Ночами, засыпая, вспоминал слова Сократа: «Что ж, видимо, никогда мы не сможем достичь того, к чему стремимся — истины, пока у нас будет тело, пока к душе все время будет примешиваться это зло… Из-за тела нам никогда не удастся ни о чем порассуждать… Поскольку мы хотим узнать о чем-то в чистом виде, нам нужно освободиться от тела и смотреть на вещи только при помощи души. В противном случае никак нельзя приобрести знания.
Или можно их приобрести только после смерти…»
Медленно плыли над головой созвездия — некоторые из них он узнал, еще живя в кишлаке Ширс. И труба, через которую Нармурад смотрел на небо, и таблицы, которые тот покупал в Бухаре за большие деньги, — все было уничтожено завоевателями. Сколько же раз человечество будет повторять все сначала?!
«Земная жизнь — не настоящая жизнь. Это школа, в которой вопросы ставит Смерть». Сколько светлых умов билось и еще будет биться над вечной загадкой бытия и небытия?
Иногда вынимал зеркальце Ювана, задумчиво смотрел на него. Возможно, в нем действительно есть какая-то тайна. Верится, что когда-нибудь разгадает и ее. Может, в зеркальце также есть и какая-то частичка могучей силы Вселенной?
Горел костер, купцы варили плов, звали Алексу. Он вставал, молча ел, почти не слушая, о чем говорят окружающие. Его прозвали молчуном, но смотрели с уважением: на дервиша, вечного странника, больше всего был похож этот высокий старик с острым, блестящим взглядом, от которого хотелось опустить глаза! И он что-то писал тростниковым пером, старательно разводя чернила в бронзовой чернильнице, очищая перо каждый раз после работы.

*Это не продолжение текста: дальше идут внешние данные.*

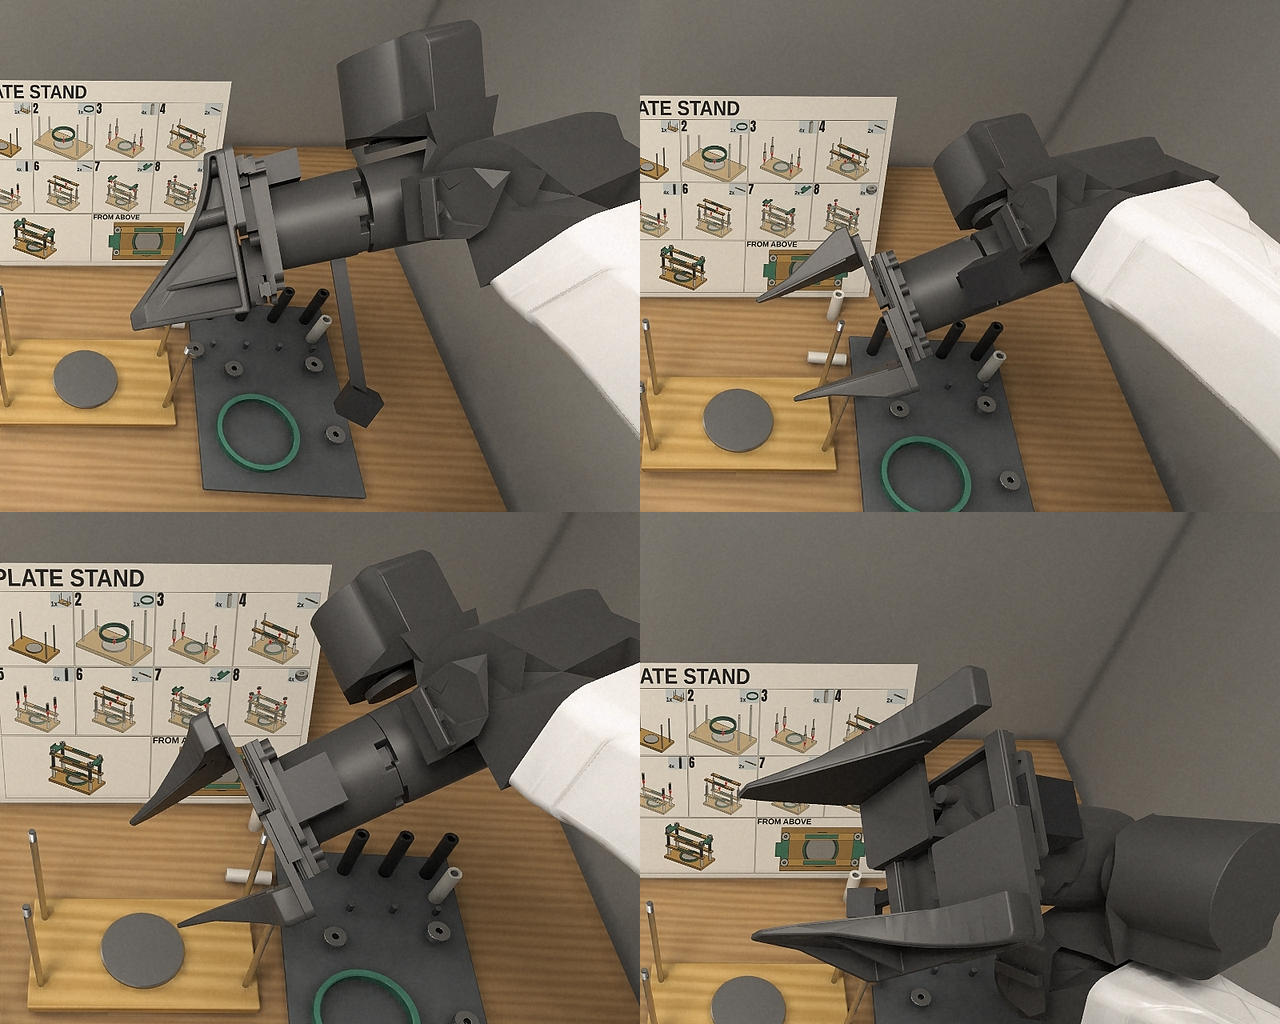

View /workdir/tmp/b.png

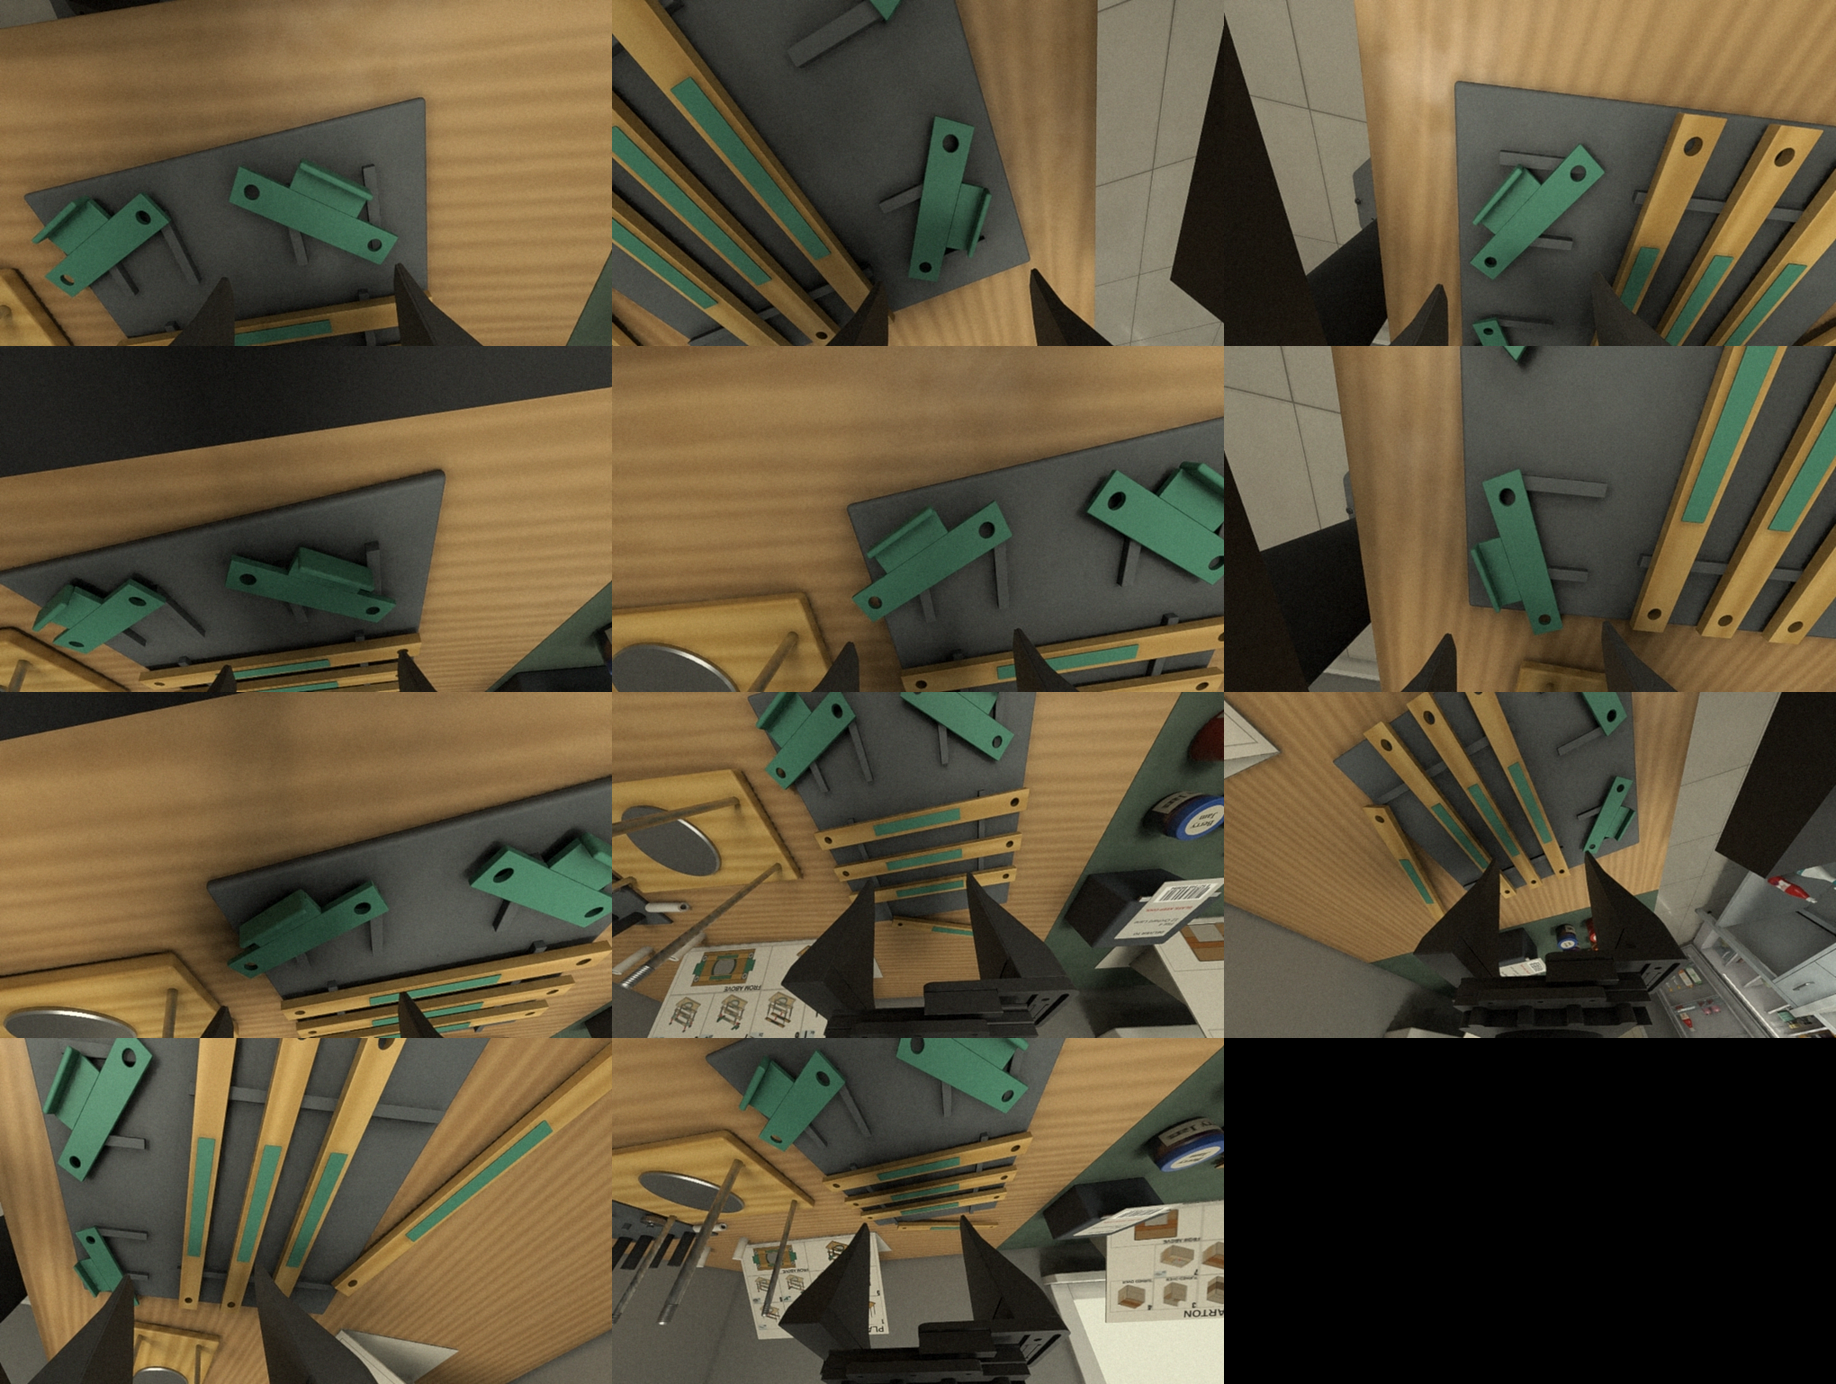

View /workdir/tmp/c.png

Писал урывками — когда останавливались на привал, когда, заезжая в какой-нибудь город, купцы торговали там, а потом шли дальше.
И это была его Книга — про испытания, через которые проходит на земле каждый человек, только не каждый знает об этом и живет бездумно, как набежит… О человеческом единстве и товариществе, без которых жить невозможно, да и не нужно… О том, что никогда, видимо, он не почувствовал бы, что такое отчизна, родное, если бы не закинула его судьба аж за море Хвалынское…
Менялось время — менялось и все вокруг. Великий водный путь «из варяг в греки» утратил былое значение, торговые пути в Западную Европу сократились и теперь шли мимо Днепра. И Киев, славный, могущественный Киев, уступал другим странам и городам, и сыновья Ярослава Мудрого боролись за киевский престол, воевали с Полоцком…
Узнал Алекса и про походы Всеслава, о том, что хочет полоцкий князь возвысить свою державу и сравнять ее с Киевом. Рассказывали, что сидел Всеслав на престоле киевском, но, бросив его, шел назад в Полоцк, не захотев ни власти киевской, ни стола…
Алекса не знал, какой будет встреча со Всеславом. Может, не простит его князь, прикажет ссечь виновную голову. Может, сошлет в далекий монастырь, чтобы замаливал грех. Но в глубине души надеялся, что прочитает Всеслав книгу и оценит все, что узнал в далеких землях Алекса.
Когда представлял, что книгу, пожертвованную князю, положат вместе с другими книгами, сердце сжималось. Он придумывал узоры для оклада, взвешивал, кому можно отдать его для украшения. Но приходили и сомнения — стоит ли внимания то, что написал? Но ведь сколько рецептов, сколько лекарств собрано в ней. И сколько жизней она спасет!
Жизнь звала его, звала родина — вперед, быстрее, хотя бы успеть!
Когда в первой славянской хате, недалеко от степей, подали ему после умывания вышитый рушник, на котором увидел Мокаш, или Ржаную Бабу, Мать всего живого, — долго стоял, держа рушник, глядя на него, пока хозяин не окликнул, не позвал ужинать.